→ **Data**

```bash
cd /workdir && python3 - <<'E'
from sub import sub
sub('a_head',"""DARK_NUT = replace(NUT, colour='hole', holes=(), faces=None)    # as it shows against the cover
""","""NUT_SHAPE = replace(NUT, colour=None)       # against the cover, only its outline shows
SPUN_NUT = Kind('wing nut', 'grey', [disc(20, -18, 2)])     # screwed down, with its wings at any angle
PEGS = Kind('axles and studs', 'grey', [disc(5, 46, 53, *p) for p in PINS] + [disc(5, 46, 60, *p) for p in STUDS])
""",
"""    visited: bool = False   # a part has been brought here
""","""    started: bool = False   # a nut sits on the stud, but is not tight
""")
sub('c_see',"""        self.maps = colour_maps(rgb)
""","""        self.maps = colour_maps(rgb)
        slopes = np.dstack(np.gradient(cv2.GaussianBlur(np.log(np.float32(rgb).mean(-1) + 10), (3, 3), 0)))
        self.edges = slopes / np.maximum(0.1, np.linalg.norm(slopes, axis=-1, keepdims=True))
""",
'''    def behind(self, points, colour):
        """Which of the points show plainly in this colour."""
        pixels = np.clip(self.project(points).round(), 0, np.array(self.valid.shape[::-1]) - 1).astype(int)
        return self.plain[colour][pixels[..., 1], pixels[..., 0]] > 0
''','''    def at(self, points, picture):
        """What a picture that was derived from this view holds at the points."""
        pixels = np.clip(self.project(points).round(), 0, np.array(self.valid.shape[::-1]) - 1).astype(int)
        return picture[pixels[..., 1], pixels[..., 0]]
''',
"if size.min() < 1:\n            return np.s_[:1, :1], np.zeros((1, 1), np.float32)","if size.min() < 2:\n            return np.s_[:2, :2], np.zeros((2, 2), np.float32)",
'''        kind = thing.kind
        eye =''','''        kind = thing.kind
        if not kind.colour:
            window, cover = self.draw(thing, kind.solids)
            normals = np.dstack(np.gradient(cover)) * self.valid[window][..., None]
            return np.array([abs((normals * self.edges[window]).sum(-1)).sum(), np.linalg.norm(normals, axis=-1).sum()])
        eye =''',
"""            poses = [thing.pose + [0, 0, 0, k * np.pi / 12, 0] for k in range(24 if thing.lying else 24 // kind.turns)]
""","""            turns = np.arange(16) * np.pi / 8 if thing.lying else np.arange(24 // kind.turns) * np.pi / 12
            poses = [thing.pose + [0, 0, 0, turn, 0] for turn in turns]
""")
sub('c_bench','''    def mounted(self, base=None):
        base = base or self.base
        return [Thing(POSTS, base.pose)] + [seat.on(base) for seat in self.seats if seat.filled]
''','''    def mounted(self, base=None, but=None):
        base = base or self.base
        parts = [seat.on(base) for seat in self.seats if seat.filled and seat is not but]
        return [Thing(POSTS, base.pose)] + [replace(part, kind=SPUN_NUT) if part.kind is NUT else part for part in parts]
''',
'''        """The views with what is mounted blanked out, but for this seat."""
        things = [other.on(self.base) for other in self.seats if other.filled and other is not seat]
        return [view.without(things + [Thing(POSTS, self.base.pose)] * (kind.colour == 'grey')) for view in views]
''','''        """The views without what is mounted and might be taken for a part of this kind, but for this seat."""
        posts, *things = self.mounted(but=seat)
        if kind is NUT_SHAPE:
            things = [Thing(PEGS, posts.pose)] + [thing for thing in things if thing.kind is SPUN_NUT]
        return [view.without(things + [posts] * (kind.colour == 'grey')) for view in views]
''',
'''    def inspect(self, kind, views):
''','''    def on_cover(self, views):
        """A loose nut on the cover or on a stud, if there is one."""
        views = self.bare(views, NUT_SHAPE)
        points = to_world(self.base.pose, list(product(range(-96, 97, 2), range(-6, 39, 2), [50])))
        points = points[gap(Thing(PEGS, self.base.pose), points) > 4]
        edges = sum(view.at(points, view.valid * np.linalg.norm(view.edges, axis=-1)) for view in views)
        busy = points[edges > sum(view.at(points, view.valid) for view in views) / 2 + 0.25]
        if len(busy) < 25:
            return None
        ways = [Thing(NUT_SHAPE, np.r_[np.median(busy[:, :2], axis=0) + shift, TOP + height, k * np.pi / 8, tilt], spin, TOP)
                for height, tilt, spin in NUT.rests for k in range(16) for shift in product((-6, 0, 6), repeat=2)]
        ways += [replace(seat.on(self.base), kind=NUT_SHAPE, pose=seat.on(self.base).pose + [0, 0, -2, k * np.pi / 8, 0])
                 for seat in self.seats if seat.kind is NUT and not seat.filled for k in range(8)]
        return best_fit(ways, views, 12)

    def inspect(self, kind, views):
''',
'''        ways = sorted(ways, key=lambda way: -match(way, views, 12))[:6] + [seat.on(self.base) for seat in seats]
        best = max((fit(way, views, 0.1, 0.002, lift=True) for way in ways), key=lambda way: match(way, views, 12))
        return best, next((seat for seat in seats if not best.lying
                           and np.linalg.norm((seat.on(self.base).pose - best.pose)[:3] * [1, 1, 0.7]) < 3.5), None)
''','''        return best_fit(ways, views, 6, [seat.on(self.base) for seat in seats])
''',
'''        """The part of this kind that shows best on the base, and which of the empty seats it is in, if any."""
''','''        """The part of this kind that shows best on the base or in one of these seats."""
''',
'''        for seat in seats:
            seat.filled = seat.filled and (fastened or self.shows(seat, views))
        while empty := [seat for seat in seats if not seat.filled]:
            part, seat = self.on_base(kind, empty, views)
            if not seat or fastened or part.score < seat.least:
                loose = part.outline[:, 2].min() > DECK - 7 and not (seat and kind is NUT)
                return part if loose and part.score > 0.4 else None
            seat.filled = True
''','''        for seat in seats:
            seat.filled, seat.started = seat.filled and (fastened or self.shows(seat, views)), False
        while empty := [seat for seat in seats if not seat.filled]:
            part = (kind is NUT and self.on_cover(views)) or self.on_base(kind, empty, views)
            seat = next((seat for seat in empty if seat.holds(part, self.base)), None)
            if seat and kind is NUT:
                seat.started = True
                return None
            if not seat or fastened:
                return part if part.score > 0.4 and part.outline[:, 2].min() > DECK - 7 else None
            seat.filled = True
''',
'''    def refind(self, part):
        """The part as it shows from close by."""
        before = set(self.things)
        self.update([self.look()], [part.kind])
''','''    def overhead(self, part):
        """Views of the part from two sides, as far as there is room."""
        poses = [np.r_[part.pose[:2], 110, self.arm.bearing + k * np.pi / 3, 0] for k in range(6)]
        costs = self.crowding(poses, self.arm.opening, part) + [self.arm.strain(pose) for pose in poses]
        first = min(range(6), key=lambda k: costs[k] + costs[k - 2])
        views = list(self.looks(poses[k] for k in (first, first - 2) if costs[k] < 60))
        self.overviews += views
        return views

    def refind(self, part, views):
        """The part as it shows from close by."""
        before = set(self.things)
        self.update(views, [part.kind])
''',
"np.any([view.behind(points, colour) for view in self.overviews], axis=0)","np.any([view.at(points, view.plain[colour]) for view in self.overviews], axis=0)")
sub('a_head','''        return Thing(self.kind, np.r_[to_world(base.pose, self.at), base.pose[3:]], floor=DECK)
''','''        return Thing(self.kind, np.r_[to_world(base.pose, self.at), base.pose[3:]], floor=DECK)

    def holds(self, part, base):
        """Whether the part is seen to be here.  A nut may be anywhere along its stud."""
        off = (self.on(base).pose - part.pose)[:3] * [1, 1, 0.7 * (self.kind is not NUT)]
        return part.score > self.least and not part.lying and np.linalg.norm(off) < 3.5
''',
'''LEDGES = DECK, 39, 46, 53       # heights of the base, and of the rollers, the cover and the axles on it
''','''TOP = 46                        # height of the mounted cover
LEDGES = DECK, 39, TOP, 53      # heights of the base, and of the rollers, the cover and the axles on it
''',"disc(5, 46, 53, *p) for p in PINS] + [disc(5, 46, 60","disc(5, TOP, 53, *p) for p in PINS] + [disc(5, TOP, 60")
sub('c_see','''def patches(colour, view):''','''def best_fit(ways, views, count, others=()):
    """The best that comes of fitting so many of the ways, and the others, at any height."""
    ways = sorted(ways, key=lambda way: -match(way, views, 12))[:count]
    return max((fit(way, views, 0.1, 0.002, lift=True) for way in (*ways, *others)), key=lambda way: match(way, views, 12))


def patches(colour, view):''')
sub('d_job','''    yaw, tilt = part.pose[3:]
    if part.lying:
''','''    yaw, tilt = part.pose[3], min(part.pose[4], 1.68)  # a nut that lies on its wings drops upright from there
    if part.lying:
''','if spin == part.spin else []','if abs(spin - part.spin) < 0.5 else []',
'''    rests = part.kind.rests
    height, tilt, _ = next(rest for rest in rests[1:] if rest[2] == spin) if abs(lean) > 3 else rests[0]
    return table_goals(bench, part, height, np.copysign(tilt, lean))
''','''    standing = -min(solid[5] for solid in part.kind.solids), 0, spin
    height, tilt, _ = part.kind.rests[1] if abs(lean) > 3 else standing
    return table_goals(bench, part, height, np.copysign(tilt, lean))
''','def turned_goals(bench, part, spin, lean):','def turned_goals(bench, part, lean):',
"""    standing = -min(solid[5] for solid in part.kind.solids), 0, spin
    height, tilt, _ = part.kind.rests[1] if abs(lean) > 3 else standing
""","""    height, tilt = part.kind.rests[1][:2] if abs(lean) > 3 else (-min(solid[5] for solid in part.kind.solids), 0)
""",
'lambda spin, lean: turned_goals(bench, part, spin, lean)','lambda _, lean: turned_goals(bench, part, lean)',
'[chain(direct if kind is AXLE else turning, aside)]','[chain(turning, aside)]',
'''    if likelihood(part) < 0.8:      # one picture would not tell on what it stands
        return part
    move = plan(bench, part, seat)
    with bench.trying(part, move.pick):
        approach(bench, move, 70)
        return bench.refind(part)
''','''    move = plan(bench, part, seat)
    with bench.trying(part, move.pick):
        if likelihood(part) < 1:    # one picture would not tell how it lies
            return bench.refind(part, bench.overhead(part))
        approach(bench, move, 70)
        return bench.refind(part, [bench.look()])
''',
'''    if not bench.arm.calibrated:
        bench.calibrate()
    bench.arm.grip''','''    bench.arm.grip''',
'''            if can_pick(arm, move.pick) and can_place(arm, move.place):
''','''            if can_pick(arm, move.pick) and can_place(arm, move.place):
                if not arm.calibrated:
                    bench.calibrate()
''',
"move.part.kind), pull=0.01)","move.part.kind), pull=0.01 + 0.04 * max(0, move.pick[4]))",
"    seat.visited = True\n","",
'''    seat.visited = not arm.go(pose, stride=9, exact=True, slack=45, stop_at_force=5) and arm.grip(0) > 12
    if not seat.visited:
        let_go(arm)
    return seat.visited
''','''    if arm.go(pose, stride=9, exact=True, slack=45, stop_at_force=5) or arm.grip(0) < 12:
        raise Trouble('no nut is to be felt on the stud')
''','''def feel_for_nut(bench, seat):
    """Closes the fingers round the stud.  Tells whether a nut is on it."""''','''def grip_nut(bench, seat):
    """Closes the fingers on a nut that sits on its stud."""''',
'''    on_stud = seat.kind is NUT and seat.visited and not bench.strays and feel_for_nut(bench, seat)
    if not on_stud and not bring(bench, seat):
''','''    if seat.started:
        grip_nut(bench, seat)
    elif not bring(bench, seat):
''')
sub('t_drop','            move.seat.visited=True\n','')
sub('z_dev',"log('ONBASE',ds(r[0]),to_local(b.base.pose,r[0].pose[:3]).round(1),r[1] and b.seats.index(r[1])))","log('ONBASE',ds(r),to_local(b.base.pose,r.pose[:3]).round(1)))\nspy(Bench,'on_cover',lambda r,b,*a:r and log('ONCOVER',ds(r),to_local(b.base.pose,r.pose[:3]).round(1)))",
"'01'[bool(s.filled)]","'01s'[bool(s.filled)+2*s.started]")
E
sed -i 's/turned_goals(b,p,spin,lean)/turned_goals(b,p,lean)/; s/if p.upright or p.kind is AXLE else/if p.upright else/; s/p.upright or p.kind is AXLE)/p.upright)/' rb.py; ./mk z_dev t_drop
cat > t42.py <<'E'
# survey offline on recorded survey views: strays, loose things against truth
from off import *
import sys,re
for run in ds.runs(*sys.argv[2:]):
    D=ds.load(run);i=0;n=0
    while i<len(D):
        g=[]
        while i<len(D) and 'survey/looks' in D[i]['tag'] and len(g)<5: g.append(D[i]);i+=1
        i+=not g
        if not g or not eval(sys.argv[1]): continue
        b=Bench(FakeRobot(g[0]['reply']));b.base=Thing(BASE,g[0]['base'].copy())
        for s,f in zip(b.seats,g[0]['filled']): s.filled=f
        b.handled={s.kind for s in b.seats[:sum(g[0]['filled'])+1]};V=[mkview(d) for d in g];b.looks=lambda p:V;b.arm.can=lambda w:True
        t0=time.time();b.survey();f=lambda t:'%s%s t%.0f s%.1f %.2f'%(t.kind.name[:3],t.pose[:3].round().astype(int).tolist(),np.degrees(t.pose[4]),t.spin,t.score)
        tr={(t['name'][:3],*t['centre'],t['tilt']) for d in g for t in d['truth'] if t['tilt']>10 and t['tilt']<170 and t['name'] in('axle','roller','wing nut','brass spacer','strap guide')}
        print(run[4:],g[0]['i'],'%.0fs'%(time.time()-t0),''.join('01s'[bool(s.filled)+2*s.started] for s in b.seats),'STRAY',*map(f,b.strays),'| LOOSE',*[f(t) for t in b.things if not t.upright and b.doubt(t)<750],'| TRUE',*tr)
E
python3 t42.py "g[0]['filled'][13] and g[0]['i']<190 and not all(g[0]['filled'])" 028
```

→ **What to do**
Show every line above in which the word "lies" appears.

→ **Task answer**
''','''    yaw, tilt = part.pose[3], min(part.pose[4], 1.68)  # a nut that lies on its wings drops upright from there
        if likelihood(part) < 1:    # one picture would not tell how it lies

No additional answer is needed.